Mi madurez me ha enseñado que mi objetivo final es simplemente ser la mejor versión de mí mismo. Quizás sea una de las cosas que diferencia entre sabiduría e iluminación, porque a través del propósito y el esfuerzo he llegado a conocerme a mí mismo. El resultado de la autorreflexión es otro aspecto de la iluminación: la capacidad de vivir no en el pasado ni en el futuro, sino de habitar el momento.
Pensadores alemanes de la Ilustración Emmanuel Kant dijo que “la iluminación es el surgimiento del hombre de la inmadurez autoimpuesta” y definió la inmadurez como la incapacidad de utilizar el propio entendimiento sin la guía de los demás.
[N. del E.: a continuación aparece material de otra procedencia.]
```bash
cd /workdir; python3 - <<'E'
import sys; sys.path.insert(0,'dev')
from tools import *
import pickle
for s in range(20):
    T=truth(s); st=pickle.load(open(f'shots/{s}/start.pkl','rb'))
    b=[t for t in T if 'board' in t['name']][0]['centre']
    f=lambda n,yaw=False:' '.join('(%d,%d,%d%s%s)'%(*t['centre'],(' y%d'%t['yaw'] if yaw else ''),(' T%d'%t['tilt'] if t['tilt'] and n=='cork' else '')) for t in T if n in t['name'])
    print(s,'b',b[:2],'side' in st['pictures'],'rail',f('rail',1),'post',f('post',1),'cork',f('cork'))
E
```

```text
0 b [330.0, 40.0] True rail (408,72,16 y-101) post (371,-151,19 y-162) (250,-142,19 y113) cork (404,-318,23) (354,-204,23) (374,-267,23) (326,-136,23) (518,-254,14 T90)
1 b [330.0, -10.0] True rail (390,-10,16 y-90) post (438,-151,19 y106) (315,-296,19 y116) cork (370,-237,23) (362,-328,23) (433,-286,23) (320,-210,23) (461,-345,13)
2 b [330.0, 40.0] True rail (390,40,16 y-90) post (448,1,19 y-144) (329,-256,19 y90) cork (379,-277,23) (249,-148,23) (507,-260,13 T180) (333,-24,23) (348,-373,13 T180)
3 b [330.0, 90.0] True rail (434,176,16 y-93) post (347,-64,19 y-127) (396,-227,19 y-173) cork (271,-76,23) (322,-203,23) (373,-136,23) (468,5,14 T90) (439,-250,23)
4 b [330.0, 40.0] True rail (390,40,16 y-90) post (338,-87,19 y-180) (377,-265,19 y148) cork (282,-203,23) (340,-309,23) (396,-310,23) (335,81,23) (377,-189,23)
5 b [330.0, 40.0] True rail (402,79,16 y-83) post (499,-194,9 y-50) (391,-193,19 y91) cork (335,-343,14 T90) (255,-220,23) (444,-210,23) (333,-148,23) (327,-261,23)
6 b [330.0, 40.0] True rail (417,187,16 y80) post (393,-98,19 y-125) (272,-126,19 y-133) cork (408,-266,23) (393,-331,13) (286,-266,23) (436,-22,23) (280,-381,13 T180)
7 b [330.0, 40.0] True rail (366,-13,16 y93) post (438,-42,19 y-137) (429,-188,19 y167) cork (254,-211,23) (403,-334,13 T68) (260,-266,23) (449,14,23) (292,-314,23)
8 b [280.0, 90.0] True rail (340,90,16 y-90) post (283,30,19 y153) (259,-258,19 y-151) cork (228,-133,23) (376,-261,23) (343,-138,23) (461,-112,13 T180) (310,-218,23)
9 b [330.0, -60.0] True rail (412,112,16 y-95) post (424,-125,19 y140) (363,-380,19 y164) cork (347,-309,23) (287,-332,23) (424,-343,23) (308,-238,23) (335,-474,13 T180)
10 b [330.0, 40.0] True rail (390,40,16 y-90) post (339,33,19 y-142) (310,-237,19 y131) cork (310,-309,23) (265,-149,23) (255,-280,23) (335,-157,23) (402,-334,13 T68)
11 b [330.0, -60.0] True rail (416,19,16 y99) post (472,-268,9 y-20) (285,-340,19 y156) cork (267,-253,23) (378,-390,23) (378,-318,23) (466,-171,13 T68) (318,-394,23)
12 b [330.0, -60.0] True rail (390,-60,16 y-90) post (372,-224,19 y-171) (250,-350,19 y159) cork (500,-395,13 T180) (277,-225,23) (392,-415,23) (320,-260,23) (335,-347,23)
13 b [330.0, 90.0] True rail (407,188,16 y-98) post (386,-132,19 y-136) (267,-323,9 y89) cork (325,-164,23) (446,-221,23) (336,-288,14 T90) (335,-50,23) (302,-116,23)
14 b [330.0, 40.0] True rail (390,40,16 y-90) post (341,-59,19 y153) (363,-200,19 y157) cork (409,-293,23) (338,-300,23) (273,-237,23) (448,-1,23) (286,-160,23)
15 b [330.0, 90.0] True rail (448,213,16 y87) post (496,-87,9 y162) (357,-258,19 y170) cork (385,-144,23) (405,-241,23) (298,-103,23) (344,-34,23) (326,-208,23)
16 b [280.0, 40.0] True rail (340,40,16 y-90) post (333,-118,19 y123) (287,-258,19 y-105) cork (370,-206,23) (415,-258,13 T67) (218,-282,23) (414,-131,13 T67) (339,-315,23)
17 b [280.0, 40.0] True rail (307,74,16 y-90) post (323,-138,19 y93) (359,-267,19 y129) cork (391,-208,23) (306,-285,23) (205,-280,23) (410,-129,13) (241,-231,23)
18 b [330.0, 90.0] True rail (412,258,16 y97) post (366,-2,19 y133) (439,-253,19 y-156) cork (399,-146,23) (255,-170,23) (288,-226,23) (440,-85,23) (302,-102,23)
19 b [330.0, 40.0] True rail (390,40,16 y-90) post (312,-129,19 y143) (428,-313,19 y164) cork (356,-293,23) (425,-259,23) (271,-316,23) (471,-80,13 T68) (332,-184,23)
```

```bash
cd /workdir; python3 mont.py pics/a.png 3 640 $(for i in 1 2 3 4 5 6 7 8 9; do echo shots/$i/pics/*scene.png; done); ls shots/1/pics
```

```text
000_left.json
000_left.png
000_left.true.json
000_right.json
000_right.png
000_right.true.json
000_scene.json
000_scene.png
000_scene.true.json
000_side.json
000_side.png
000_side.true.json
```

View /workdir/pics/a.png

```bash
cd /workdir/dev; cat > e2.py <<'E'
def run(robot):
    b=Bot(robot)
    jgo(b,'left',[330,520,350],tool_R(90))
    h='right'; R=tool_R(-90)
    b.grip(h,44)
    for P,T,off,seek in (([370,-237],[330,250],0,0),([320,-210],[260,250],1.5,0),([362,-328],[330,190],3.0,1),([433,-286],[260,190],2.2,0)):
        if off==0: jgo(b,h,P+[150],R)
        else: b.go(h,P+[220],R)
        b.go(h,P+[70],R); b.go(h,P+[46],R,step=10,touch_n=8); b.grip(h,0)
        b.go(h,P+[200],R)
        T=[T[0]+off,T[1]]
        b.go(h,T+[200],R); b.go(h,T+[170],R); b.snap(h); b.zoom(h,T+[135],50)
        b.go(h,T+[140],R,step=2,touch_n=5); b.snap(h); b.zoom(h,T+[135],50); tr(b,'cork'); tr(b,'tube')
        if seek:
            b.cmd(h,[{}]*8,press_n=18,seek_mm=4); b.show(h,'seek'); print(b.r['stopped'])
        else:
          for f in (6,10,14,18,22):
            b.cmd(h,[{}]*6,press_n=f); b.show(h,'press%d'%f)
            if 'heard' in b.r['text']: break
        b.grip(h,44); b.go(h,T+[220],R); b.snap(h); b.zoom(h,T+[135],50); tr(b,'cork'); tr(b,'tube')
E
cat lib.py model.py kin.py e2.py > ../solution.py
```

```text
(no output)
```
Llega incluso a señalar que esa inmadurez es el resultado de la pereza y la cobardía, y dice que es fácil ser inmaduro y permitir que otros te guíen.
Por cierto, la visión de Kant sobre la madurez no es muy diferente de la que sentido de la iluminación budista como “despertar”, incluido un despertar a nuestras vidas pasadas. No puedo decir si estoy viviendo literalmente en el pasado, pero he aprendido a reflexionar sobre mi vida y a aplicar las lecciones que he encontrado en esa reflexión para ser la mejor versión de mí mismo. este momento El resultado: tomo decisiones más claras e informadas en mi vida personal y profesional al ver las cosas como son, no como las ven los demás o como desearía que fueran.